There may be no other job in the healthcare field as mentally and emotionally draining as psychiatry. To say that psychiatry jobs are not for everyone is to state the obvious and simplify the momentous. Psychiatrists, more than any other healthcare professional, deal with some of the worst aspects of being human. And yet they continue to do what they do to the benefit of those patients they serve.
So what keeps psychiatrists on the job? What drives them to practice in an area of medicine that is both highly personal and equally impersonal at the same time? Doctors do what they do for different reasons. As a general rule though, psychiatry is a form of medicine clinicians find attractive for a small number of reasons. Some of those reasons are listed below, adapted from a Psychiatric Times piece written by Dr. Daniel Morehead.
1. Opportunities to Change Lives
Just about every medical discipline offers the opportunity to change lives. Yet psychiatrists have opportunities that other clinicians never get. They work long-term with patients whose futures hinge on the doctor-patient relationship. They get to know patients personally – in a way that’s just not possible in other medical disciplines. And even when possible, such deep relationships are often not recommended within those other disciplines.
There is this innate desire in human beings to contribute to the common good in some way. This desire seems to be prevalent among doctors in general, and psychiatrists in particular.
2. The Need to Be Needed
Another trait that seems prevalent among psychiatrists is a need to be needed. Again, doctors in just about every discipline feel this way at one time or another. Yet psychiatrists seem to be more affected by it. The good news is that they will always be needed. As long as humankind roams the earth, psychiatry will be in high demand.

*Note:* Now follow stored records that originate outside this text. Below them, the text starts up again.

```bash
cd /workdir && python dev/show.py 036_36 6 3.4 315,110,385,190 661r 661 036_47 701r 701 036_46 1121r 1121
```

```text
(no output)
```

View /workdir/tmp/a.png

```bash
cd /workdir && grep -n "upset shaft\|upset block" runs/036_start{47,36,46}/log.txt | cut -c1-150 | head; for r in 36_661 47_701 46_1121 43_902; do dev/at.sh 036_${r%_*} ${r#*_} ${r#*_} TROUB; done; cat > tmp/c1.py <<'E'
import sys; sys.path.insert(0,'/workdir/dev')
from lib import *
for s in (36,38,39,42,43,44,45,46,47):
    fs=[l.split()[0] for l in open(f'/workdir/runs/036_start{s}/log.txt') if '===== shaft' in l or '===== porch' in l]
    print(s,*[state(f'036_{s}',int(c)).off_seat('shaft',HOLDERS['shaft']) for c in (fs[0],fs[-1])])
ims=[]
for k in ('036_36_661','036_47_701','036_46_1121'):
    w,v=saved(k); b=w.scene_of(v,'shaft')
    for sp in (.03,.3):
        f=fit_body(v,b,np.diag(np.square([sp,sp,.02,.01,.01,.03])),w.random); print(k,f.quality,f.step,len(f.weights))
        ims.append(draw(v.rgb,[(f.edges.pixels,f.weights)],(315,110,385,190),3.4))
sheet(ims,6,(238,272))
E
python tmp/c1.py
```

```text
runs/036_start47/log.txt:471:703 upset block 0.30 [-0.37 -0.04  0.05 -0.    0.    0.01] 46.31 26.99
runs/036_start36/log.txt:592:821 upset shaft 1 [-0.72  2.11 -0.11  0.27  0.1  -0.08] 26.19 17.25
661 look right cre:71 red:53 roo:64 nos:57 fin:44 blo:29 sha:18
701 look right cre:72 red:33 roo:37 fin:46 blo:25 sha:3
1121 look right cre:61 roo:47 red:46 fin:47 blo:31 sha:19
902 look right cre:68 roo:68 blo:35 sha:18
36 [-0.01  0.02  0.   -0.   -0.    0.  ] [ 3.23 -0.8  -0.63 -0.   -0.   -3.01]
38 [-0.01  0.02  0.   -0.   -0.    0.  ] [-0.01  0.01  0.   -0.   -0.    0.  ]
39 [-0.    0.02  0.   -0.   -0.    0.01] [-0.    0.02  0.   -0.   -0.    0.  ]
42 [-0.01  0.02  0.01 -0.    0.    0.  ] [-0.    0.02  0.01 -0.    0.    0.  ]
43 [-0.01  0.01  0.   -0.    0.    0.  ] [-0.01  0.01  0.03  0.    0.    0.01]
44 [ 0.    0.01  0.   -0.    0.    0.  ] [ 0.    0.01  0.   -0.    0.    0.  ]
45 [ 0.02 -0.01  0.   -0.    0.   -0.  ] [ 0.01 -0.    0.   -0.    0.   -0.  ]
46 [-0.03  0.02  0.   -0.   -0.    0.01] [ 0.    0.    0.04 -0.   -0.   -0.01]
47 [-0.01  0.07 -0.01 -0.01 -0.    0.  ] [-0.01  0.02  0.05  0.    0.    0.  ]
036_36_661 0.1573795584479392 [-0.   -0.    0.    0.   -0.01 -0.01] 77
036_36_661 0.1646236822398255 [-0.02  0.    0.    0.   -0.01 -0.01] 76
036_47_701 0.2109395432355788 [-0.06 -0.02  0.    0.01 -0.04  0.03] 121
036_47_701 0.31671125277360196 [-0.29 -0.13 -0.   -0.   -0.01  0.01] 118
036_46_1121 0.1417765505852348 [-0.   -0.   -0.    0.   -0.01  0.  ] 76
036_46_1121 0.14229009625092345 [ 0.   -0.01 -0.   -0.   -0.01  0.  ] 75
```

3. Medical and Intellectual Challenges
Part of what makes psychiatry so attractive is the challenges it presents. Psychiatrists are challenged professionally and personally. Every new case presents another challenge to improve medically, intellectually, and even emotionally. In effect, you can say that psychiatrists are challenged to work on self-improvement even as they treat their patients.
Other medical disciplines have their unique challenges as well. Psychiatry is different in that it often causes the clinician to take what is learned from patients and turn it inward. In that way, they are challenged to better themselves.
4. A Fascination with the Mind
The mind, unlike the body, is not necessarily easy to understand. You can order a simple x-ray and determine that a patient has broken a bone. You can order an MRI to confirm a multiple sclerosis diagnosis. But more often than not, definitive tests capable of proving a psychiatric diagnosis do not exist.
Psychiatrists tend to find the human mind a lot more fascinating than the body. They thrive on exploring emotions and thought processes. Their own intellects are stimulated by trying to get into the minds of their patients. You can do things in psychiatry that just aren’t possible in any other form of medicine.
5. The Financial Aspect
It would be impossible to write a post like this without talking about the financial aspect. The truth is that psychiatrists are among the highest paid clinicians. Moreover, higher-than-average compensation runs the gamut from private practice owners to locum tenens psychiatric providers. Psychiatrists make good money. It is as simple as that.
There are things about psychiatry that aren’t necessarily pleasant. Yet the positives of the profession far outweigh the negatives. That’s why psychiatrists stay on the job.